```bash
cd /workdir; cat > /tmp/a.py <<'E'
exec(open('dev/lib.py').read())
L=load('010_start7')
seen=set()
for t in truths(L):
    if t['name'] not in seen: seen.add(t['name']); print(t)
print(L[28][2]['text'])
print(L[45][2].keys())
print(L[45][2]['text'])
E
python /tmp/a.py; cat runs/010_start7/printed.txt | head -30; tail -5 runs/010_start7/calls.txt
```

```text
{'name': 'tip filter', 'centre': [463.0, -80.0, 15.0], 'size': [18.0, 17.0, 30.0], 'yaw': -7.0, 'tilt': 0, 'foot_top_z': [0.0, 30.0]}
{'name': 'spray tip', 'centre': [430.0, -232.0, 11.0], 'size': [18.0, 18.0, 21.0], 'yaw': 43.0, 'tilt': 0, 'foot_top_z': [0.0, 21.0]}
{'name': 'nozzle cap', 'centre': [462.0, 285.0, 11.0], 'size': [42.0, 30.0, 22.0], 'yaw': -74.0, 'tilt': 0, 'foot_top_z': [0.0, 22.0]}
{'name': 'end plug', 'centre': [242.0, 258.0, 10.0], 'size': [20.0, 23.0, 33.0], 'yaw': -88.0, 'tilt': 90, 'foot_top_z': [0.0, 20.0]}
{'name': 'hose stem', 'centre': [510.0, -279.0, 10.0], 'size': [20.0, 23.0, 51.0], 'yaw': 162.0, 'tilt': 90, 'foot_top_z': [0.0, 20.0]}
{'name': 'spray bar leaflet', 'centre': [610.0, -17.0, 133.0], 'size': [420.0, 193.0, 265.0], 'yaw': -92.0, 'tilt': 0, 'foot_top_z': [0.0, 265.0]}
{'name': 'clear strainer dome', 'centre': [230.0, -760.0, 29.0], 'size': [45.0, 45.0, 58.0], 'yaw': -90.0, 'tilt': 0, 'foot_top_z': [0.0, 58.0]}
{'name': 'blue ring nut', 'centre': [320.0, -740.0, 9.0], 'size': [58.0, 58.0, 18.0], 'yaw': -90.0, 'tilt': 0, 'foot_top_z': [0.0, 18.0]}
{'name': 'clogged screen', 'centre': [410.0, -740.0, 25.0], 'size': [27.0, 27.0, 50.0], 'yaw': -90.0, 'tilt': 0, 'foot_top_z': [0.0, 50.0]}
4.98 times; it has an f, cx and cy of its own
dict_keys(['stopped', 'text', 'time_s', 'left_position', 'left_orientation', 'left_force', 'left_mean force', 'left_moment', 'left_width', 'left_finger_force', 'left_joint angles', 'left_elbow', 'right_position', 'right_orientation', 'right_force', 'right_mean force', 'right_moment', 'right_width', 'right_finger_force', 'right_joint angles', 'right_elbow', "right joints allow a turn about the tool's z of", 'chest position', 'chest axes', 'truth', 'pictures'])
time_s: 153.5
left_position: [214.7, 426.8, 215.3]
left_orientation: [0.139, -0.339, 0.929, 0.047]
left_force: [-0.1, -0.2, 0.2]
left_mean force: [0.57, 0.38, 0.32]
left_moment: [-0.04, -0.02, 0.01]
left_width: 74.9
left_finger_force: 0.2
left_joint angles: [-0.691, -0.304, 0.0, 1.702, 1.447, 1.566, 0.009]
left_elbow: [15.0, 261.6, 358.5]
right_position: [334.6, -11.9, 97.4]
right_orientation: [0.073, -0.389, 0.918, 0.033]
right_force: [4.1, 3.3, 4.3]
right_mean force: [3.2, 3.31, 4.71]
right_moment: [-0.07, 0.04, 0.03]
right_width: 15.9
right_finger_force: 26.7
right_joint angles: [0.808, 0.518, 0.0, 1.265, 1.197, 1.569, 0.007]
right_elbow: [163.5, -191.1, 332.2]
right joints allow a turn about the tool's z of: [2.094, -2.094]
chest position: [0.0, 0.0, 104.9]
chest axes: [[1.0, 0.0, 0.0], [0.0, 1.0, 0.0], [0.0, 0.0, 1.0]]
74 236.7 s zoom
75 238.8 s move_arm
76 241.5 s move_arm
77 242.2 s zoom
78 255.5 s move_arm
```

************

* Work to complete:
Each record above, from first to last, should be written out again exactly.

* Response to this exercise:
```bash
cd /workdir; cat > /tmp/a.py <<'E'
exec(open('dev/lib.py').read())
L=load('010_start7')
seen=set()
for t in truths(L):
    if t['name'] not in seen: seen.add(t['name']); print(t)
print(L[28][2]['text'])
print(L[45][2].keys())
print(L[45][2]['text'])
E
python /tmp/a.py; cat runs/010_start7/printed.txt | head -30; tail -5 runs/010_start7/calls.txt
```

```text
{'name': 'tip filter', 'centre': [463.0, -80.0, 15.0], 'size': [18.0, 17.0, 30.0], 'yaw': -7.0, 'tilt': 0, 'foot_top_z': [0.0, 30.0]}
{'name': 'spray tip', 'centre': [430.0, -232.0, 11.0], 'size': [18.0, 18.0, 21.0], 'yaw': 43.0, 'tilt': 0, 'foot_top_z': [0.0, 21.0]}
{'name': 'nozzle cap', 'centre': [462.0, 285.0, 11.0], 'size': [42.0, 30.0, 22.0], 'yaw': -74.0, 'tilt': 0, 'foot_top_z': [0.0, 22.0]}
{'name': 'end plug', 'centre': [242.0, 258.0, 10.0], 'size': [20.0, 23.0, 33.0], 'yaw': -88.0, 'tilt': 90, 'foot_top_z': [0.0, 20.0]}
{'name': 'hose stem', 'centre': [510.0, -279.0, 10.0], 'size': [20.0, 23.0, 51.0], 'yaw': 162.0, 'tilt': 90, 'foot_top_z': [0.0, 20.0]}
{'name': 'spray bar leaflet', 'centre': [610.0, -17.0, 133.0], 'size': [420.0, 193.0, 265.0], 'yaw': -92.0, 'tilt': 0, 'foot_top_z': [0.0, 265.0]}
{'name': 'clear strainer dome', 'centre': [230.0, -760.0, 29.0], 'size': [45.0, 45.0, 58.0], 'yaw': -90.0, 'tilt': 0, 'foot_top_z': [0.0, 58.0]}
{'name': 'blue ring nut', 'centre': [320.0, -740.0, 9.0], 'size': [58.0, 58.0, 18.0], 'yaw': -90.0, 'tilt': 0, 'foot_top_z': [0.0, 18.0]}
{'name': 'clogged screen', 'centre': [410.0, -740.0, 25.0], 'size': [27.0, 27.0, 50.0], 'yaw': -90.0, 'tilt': 0, 'foot_top_z': [0.0, 50.0]}
4.98 times; it has an f, cx and cy of its own
dict_keys(['stopped', 'text', 'time_s', 'left_position', 'left_orientation', 'left_force', 'left_mean force', 'left_moment', 'left_width', 'left_finger_force', 'left_joint angles', 'left_elbow', 'right_position', 'right_orientation', 'right_force', 'right_mean force', 'right_moment', 'right_width', 'right_finger_force', 'right_joint angles', 'right_elbow', "right joints allow a turn about the tool's z of", 'chest position', 'chest axes', 'truth', 'pictures'])
time_s: 153.5
left_position: [214.7, 426.8, 215.3]
left_orientation: [0.139, -0.339, 0.929, 0.047]
left_force: [-0.1, -0.2, 0.2]
left_mean force: [0.57, 0.38, 0.32]
left_moment: [-0.04, -0.02, 0.01]
left_width: 74.9
left_finger_force: 0.2
left_joint angles: [-0.691, -0.304, 0.0, 1.702, 1.447, 1.566, 0.009]
left_elbow: [15.0, 261.6, 358.5]
right_position: [334.6, -11.9, 97.4]
right_orientation: [0.073, -0.389, 0.918, 0.033]
right_force: [4.1, 3.3, 4.3]
right_mean force: [3.2, 3.31, 4.71]
right_moment: [-0.07, 0.04, 0.03]
right_width: 15.9
right_finger_force: 26.7
right_joint angles: [0.808, 0.518, 0.0, 1.265, 1.197, 1.569, 0.007]
right_elbow: [163.5, -191.1, 332.2]
right joints allow a turn about the tool's z of: [2.094, -2.094]
chest position: [0.0, 0.0, 104.9]
chest axes: [[1.0, 0.0, 0.0], [0.0, 1.0, 0.0], [0.0, 0.0, 1.0]]
74 236.7 s zoom
75 238.8 s move_arm
76 241.5 s move_arm
77 242.2 s zoom
78 255.5 s move_arm
```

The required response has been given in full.